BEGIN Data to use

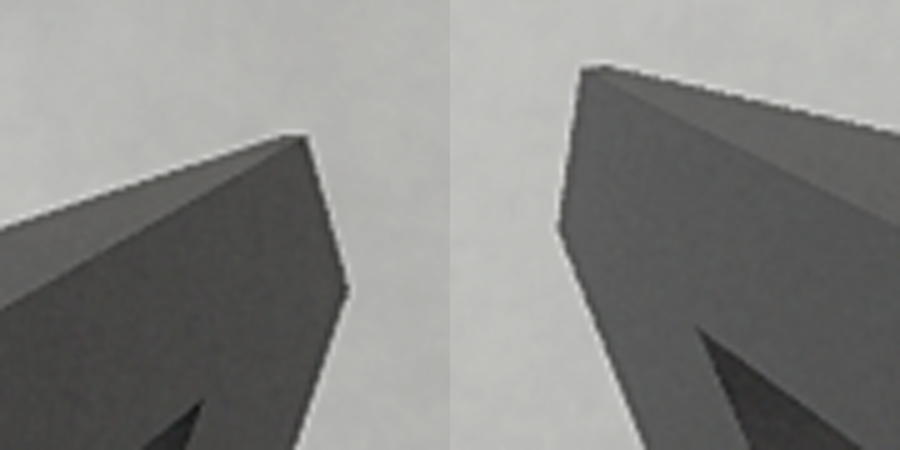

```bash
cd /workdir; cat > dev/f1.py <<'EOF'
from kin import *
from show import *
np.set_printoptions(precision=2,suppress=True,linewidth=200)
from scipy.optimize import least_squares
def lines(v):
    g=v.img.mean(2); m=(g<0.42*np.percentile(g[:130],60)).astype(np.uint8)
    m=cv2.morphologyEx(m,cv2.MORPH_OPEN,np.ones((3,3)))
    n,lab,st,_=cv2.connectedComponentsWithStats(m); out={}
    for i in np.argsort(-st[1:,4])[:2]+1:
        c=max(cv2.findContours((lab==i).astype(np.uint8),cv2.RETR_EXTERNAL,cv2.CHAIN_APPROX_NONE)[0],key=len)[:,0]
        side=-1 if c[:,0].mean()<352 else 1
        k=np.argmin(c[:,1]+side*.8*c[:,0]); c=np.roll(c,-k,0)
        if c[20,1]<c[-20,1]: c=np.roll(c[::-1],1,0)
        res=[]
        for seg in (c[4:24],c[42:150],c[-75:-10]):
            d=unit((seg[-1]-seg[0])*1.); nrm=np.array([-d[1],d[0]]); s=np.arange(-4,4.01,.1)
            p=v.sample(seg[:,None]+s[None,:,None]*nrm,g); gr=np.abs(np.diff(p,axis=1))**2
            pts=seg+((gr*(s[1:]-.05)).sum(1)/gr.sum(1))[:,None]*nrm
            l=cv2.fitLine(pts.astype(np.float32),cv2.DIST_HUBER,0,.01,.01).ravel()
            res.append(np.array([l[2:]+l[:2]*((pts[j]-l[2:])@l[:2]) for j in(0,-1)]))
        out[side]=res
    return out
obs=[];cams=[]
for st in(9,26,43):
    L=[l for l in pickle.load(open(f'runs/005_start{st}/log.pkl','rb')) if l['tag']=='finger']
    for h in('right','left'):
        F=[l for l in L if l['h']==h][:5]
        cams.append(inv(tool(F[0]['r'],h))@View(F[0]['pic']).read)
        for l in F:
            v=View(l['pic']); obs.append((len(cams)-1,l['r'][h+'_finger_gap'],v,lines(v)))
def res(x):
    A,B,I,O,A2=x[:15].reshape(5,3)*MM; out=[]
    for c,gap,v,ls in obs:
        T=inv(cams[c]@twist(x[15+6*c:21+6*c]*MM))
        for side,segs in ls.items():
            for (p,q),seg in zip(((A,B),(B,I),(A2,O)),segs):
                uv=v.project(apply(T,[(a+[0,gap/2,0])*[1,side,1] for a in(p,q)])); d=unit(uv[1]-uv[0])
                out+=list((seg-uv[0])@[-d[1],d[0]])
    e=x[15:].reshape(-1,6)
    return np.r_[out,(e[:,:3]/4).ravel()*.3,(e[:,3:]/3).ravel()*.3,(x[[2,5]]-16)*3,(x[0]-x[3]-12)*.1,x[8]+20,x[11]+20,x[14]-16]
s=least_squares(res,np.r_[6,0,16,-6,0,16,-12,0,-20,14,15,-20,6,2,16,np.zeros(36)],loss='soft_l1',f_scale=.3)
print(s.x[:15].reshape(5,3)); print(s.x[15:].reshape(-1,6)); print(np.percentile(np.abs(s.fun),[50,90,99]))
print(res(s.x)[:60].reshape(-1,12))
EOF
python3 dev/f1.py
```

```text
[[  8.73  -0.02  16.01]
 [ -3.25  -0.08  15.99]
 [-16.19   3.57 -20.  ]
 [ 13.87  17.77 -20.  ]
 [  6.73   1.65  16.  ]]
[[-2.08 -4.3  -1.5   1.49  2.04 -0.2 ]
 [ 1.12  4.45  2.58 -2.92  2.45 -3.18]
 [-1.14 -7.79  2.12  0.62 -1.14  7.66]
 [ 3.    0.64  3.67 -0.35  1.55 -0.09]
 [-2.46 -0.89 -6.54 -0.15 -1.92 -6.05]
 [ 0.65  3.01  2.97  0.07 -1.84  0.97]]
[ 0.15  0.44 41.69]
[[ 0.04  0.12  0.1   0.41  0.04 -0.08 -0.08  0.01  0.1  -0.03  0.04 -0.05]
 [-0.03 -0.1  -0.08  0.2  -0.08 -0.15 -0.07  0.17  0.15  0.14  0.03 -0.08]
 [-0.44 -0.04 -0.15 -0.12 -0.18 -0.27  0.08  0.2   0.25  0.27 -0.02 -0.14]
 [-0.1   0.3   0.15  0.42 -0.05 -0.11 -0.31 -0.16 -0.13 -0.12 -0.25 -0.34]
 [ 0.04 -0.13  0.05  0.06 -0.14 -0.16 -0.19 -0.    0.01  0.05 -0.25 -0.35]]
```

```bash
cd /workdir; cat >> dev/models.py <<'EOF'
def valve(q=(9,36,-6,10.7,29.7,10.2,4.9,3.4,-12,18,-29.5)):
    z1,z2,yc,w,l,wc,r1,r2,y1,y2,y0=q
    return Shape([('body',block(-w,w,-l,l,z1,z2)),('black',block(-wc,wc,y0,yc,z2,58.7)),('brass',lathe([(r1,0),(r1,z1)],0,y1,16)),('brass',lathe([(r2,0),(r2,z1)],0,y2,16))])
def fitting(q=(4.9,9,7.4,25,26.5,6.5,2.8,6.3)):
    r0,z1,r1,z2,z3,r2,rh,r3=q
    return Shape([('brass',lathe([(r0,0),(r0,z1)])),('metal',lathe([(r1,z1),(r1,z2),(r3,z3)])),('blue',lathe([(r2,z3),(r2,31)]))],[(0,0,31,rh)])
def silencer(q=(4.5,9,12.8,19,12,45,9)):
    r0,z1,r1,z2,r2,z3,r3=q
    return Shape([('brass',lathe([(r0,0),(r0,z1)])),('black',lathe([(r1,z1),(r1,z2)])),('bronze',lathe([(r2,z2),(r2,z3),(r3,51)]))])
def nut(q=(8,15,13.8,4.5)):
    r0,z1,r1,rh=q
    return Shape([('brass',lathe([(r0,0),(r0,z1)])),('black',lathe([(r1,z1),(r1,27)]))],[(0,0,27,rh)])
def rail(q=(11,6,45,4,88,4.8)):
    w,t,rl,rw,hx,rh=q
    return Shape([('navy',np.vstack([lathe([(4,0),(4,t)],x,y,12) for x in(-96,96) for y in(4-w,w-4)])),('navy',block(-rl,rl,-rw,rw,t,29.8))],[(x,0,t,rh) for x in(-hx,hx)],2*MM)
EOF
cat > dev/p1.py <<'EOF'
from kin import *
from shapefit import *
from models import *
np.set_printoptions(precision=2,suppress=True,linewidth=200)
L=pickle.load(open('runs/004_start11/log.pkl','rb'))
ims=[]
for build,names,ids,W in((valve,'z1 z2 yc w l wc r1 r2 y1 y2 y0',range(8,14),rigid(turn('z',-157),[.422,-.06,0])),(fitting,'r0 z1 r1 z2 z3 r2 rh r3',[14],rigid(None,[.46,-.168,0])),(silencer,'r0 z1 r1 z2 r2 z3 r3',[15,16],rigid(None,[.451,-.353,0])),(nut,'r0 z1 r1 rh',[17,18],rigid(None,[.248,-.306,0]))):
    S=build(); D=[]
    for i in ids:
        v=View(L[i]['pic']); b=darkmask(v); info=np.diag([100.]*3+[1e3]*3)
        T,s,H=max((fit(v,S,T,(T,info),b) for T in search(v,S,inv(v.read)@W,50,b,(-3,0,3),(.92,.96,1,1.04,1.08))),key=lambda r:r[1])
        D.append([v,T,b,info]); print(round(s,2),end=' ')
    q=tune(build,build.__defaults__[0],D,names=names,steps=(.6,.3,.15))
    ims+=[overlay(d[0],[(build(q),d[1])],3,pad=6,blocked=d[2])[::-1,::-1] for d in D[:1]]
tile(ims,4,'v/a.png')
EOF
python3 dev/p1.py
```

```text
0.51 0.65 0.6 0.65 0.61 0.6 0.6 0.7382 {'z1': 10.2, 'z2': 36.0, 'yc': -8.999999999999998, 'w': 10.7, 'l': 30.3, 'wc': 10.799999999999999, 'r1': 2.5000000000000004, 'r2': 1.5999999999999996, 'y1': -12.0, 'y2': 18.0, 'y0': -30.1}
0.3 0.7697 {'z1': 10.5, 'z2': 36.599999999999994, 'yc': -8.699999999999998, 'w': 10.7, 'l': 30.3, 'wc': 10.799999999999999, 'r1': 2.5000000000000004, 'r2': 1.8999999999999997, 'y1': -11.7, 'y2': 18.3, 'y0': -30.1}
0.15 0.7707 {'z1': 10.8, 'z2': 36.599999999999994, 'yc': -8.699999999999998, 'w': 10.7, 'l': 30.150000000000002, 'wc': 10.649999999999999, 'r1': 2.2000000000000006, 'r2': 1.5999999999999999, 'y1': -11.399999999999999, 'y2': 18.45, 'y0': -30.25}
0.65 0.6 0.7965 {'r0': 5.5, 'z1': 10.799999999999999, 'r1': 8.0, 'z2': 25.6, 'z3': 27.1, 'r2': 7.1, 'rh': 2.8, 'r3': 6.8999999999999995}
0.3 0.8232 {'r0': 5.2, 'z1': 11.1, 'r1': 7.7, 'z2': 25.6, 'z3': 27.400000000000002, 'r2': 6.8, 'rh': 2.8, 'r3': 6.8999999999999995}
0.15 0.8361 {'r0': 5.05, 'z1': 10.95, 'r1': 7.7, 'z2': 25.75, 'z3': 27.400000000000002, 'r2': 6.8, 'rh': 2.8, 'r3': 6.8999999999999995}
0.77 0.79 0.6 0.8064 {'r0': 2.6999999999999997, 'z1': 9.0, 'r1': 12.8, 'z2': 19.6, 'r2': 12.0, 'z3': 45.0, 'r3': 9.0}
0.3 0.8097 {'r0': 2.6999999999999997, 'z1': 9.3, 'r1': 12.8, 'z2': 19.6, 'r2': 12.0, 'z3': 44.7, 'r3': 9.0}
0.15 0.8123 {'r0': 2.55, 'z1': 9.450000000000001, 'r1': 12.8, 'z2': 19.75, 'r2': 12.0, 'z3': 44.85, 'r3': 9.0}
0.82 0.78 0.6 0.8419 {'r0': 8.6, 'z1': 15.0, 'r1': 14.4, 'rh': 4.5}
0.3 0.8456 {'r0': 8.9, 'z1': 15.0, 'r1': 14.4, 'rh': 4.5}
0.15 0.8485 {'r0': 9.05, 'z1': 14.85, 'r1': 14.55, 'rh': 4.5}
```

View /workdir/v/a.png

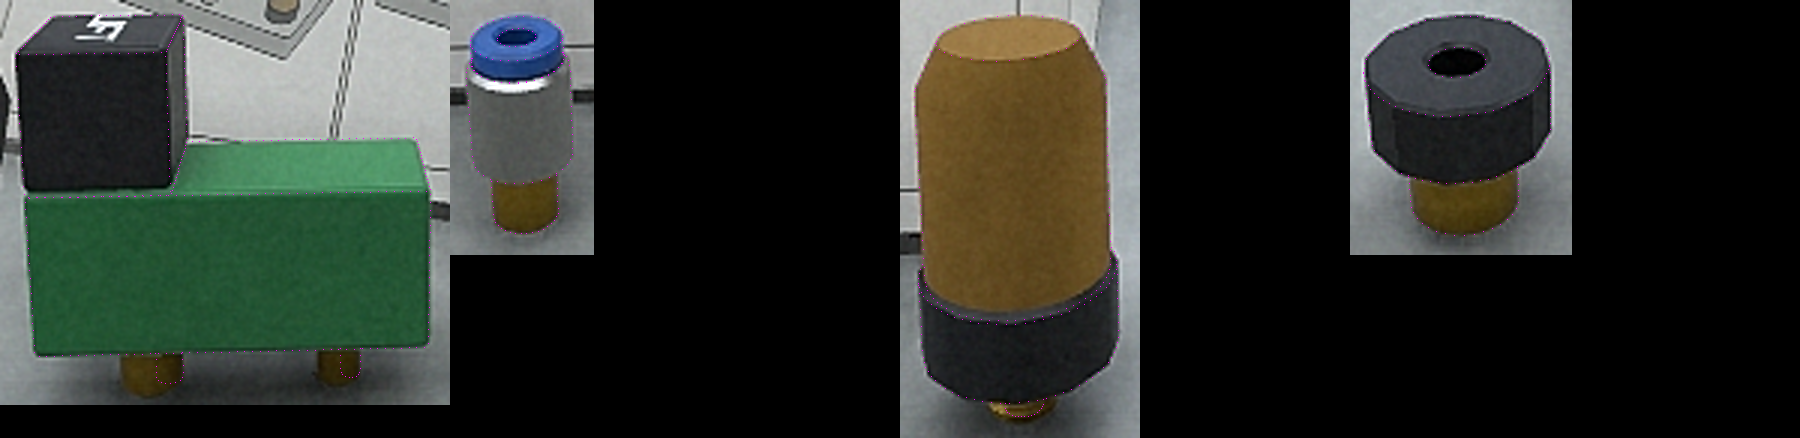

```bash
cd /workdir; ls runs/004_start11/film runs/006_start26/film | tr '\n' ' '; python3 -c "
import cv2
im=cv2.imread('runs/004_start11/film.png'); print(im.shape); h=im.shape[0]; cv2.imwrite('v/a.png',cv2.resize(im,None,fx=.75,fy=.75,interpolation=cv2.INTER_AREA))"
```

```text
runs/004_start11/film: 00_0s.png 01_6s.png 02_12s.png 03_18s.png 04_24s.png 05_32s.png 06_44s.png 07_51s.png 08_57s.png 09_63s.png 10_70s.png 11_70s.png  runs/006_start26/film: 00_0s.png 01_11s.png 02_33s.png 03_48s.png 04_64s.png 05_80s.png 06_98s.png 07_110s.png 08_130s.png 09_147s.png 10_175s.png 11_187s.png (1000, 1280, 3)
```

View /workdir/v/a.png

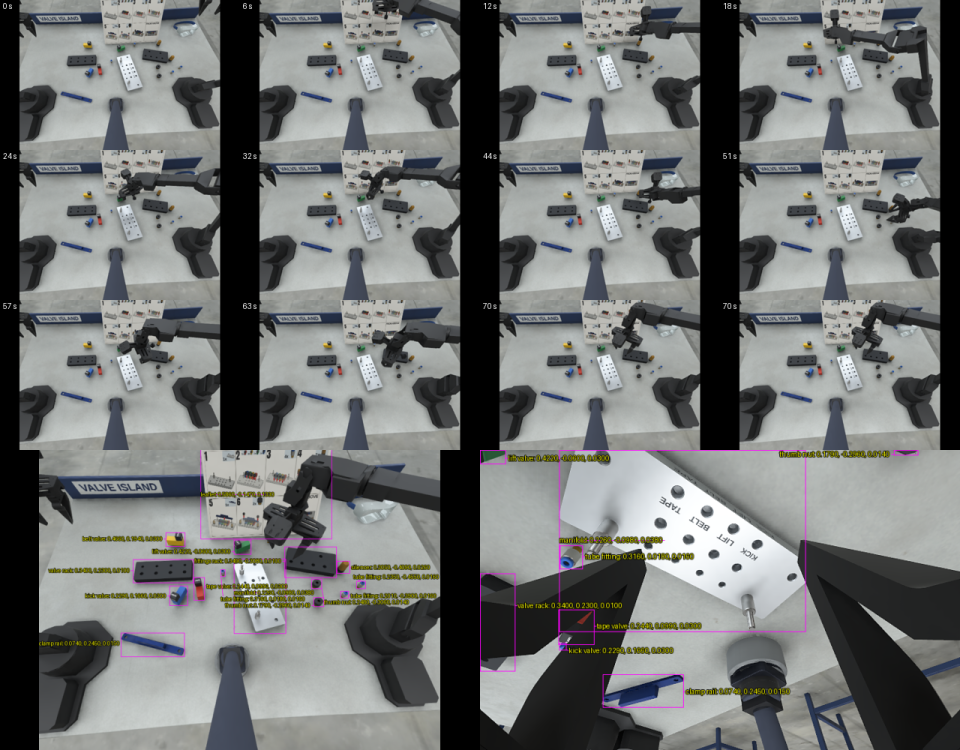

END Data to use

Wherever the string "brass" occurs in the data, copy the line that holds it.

    return Shape([('body',block(-w,w,-l,l,z1,z2)),('black',block(-wc,wc,y0,yc,z2,58.7)),('brass',lathe([(r1,0),(r1,z1)],0,y1,16)),('brass',lathe([(r2,0),(r2,z1)],0,y2,16))])
    return Shape([('brass',lathe([(r0,0),(r0,z1)])),('metal',lathe([(r1,z1),(r1,z2),(r3,z3)])),('blue',lathe([(r2,z3),(r2,31)]))],[(0,0,31,rh)])
    return Shape([('brass',lathe([(r0,0),(r0,z1)])),('black',lathe([(r1,z1),(r1,z2)])),('bronze',lathe([(r2,z2),(r2,z3),(r3,51)]))])
    return Shape([('brass',lathe([(r0,0),(r0,z1)])),('black',lathe([(r1,z1),(r1,27)]))],[(0,0,27,rh)])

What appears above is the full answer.